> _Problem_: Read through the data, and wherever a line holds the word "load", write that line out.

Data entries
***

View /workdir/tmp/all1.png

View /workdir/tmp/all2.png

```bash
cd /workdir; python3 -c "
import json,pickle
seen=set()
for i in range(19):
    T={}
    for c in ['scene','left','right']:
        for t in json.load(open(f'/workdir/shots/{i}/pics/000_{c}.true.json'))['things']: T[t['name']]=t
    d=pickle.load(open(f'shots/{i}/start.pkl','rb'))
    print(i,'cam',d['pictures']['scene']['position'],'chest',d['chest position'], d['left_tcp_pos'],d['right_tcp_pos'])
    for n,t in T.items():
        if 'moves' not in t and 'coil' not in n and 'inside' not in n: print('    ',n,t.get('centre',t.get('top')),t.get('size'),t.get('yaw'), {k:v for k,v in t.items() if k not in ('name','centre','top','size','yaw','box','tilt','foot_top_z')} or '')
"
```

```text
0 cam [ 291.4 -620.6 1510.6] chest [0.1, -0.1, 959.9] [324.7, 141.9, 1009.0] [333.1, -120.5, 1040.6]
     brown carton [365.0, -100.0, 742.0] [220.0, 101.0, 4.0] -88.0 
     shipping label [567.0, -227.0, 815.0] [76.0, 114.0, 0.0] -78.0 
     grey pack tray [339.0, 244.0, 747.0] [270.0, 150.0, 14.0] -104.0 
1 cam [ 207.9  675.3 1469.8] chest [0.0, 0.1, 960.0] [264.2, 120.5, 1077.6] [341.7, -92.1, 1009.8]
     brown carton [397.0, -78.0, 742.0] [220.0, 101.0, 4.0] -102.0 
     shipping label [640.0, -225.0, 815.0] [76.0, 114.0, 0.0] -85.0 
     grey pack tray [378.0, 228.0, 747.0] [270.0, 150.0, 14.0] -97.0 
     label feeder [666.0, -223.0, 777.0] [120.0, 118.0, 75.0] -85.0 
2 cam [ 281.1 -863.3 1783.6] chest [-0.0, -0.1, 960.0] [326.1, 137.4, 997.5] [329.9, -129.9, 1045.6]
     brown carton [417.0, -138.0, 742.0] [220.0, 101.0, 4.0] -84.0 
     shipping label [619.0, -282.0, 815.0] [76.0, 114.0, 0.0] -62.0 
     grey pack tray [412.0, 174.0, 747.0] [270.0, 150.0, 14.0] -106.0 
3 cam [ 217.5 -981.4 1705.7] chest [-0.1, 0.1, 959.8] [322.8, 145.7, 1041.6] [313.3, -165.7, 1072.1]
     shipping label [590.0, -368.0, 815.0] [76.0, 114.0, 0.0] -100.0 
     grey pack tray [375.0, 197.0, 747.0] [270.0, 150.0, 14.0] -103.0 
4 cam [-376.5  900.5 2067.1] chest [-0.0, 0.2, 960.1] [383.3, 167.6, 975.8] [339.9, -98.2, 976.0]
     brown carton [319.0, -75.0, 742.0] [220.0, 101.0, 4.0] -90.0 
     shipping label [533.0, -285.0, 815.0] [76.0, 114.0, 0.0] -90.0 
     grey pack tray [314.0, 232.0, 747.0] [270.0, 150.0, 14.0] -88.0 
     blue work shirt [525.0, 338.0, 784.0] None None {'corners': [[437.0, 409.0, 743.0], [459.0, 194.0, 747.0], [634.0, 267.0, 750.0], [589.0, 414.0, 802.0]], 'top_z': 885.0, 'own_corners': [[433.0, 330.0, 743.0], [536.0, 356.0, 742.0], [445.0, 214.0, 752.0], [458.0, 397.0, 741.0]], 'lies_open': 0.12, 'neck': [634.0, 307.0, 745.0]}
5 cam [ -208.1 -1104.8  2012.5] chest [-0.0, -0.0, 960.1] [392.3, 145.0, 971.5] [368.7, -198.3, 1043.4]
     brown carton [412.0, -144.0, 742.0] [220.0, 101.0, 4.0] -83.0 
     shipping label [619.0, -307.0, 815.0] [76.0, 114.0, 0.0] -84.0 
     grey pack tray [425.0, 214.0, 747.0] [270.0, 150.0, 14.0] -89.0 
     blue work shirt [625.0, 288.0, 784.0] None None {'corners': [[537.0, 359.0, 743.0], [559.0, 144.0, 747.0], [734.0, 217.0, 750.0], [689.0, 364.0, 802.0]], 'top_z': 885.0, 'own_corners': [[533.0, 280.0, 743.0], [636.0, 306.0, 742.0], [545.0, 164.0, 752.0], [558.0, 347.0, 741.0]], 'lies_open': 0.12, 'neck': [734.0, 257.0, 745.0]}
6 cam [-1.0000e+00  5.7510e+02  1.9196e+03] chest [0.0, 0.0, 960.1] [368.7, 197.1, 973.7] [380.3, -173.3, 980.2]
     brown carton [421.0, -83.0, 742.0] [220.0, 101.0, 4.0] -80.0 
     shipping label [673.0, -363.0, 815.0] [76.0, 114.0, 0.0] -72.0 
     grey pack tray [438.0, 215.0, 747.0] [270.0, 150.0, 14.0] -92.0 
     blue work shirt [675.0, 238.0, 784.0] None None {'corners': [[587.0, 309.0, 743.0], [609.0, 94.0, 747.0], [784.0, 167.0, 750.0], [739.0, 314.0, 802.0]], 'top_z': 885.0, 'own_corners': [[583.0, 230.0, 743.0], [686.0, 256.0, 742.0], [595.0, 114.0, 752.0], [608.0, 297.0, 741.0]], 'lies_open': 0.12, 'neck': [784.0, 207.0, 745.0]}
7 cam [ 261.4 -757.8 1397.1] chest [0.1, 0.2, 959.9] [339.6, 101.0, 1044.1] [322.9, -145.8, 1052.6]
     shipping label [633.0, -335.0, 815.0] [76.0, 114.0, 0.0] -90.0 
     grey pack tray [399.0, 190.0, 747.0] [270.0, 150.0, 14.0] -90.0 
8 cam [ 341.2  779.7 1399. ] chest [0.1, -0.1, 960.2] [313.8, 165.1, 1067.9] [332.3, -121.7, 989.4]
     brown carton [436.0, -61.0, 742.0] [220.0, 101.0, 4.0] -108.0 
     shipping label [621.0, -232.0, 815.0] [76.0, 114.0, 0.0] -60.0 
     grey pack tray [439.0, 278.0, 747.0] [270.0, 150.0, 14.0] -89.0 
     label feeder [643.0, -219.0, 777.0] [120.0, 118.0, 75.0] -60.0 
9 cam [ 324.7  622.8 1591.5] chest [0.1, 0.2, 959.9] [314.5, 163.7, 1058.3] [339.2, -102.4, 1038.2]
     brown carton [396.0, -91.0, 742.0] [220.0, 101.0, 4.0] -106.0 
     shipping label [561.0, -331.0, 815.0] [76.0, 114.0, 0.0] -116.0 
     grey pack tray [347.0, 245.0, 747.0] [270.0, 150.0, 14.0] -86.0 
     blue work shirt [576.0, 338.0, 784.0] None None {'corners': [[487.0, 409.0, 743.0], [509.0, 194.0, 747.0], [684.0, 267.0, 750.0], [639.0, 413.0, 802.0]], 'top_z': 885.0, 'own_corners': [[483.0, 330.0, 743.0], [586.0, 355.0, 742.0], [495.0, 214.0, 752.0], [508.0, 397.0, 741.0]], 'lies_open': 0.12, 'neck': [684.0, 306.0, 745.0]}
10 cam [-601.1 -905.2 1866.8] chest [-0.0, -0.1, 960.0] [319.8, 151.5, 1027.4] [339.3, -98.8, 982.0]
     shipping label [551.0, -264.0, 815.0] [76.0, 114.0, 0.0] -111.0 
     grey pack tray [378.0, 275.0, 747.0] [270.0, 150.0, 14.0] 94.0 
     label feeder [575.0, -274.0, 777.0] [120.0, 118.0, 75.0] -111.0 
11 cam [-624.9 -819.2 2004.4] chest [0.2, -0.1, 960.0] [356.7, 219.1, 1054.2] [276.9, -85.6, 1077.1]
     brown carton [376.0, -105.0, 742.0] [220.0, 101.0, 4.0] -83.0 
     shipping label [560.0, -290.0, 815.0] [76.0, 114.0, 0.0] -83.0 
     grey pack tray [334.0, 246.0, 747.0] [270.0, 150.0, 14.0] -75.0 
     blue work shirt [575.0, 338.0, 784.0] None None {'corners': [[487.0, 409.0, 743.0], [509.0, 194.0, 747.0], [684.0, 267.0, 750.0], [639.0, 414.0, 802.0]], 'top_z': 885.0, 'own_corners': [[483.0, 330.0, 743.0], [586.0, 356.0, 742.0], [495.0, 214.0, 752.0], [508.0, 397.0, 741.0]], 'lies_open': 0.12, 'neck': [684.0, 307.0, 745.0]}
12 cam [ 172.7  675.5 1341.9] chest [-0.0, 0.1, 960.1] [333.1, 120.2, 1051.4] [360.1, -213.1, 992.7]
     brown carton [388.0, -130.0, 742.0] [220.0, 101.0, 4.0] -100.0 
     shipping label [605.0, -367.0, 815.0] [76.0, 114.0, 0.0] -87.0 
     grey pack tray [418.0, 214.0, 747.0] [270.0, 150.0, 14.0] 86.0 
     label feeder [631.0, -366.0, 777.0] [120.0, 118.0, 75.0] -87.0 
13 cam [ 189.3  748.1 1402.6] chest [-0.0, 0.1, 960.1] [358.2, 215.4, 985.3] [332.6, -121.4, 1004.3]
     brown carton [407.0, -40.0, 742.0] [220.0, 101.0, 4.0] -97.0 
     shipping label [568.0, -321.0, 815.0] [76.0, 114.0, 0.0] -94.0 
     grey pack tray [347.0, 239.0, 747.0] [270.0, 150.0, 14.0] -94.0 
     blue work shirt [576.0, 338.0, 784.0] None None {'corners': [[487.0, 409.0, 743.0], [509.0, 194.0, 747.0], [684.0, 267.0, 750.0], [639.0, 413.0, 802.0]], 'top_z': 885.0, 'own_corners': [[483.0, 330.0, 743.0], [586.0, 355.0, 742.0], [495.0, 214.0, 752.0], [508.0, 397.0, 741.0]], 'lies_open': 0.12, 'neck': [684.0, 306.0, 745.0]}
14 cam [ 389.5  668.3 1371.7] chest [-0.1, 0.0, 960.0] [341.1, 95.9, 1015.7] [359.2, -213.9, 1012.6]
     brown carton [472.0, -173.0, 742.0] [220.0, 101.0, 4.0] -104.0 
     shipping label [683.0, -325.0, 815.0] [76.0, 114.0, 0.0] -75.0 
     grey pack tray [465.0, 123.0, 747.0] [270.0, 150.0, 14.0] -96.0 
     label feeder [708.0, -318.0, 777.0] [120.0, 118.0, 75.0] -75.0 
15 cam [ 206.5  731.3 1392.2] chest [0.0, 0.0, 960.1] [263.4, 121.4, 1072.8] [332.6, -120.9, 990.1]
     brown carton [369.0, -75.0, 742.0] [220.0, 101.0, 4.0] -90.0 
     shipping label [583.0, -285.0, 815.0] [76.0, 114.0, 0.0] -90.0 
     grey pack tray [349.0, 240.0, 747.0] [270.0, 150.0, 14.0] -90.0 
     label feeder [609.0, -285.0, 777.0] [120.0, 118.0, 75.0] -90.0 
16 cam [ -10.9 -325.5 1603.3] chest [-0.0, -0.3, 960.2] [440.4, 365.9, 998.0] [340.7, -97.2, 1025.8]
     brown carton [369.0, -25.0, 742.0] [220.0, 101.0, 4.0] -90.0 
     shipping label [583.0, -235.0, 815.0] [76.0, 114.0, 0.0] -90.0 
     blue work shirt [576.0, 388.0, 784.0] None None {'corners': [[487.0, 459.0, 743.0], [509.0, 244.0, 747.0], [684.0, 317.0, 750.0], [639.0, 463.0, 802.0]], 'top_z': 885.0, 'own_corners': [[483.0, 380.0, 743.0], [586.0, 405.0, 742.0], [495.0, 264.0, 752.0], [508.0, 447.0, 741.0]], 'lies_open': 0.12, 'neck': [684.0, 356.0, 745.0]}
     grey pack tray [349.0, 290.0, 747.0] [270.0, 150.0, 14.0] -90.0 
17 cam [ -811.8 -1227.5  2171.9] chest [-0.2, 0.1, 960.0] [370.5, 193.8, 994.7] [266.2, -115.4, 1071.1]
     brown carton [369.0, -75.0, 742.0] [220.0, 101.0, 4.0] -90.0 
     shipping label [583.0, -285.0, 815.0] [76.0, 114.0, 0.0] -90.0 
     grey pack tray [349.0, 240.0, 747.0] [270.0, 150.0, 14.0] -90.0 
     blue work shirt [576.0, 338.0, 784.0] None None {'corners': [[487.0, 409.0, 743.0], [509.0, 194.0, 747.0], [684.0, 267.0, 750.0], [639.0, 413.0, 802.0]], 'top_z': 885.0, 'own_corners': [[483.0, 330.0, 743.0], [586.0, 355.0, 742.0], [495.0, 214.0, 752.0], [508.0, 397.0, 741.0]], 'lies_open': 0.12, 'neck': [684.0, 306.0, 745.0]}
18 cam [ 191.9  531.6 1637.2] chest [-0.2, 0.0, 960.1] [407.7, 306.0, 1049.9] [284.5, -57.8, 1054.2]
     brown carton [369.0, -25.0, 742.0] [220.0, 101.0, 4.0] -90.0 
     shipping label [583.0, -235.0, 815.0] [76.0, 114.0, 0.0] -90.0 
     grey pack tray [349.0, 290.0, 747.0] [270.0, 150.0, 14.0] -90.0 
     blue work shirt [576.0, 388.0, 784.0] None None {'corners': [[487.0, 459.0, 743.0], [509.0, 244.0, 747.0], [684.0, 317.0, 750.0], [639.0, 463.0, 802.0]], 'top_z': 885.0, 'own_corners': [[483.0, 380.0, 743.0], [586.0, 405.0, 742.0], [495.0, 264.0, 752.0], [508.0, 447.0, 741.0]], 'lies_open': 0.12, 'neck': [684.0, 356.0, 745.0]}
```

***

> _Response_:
        for t in json.load(open(f'/workdir/shots/{i}/pics/000_{c}.true.json'))['things']: T[t['name']]=t
    d=pickle.load(open(f'shots/{i}/start.pkl','rb'))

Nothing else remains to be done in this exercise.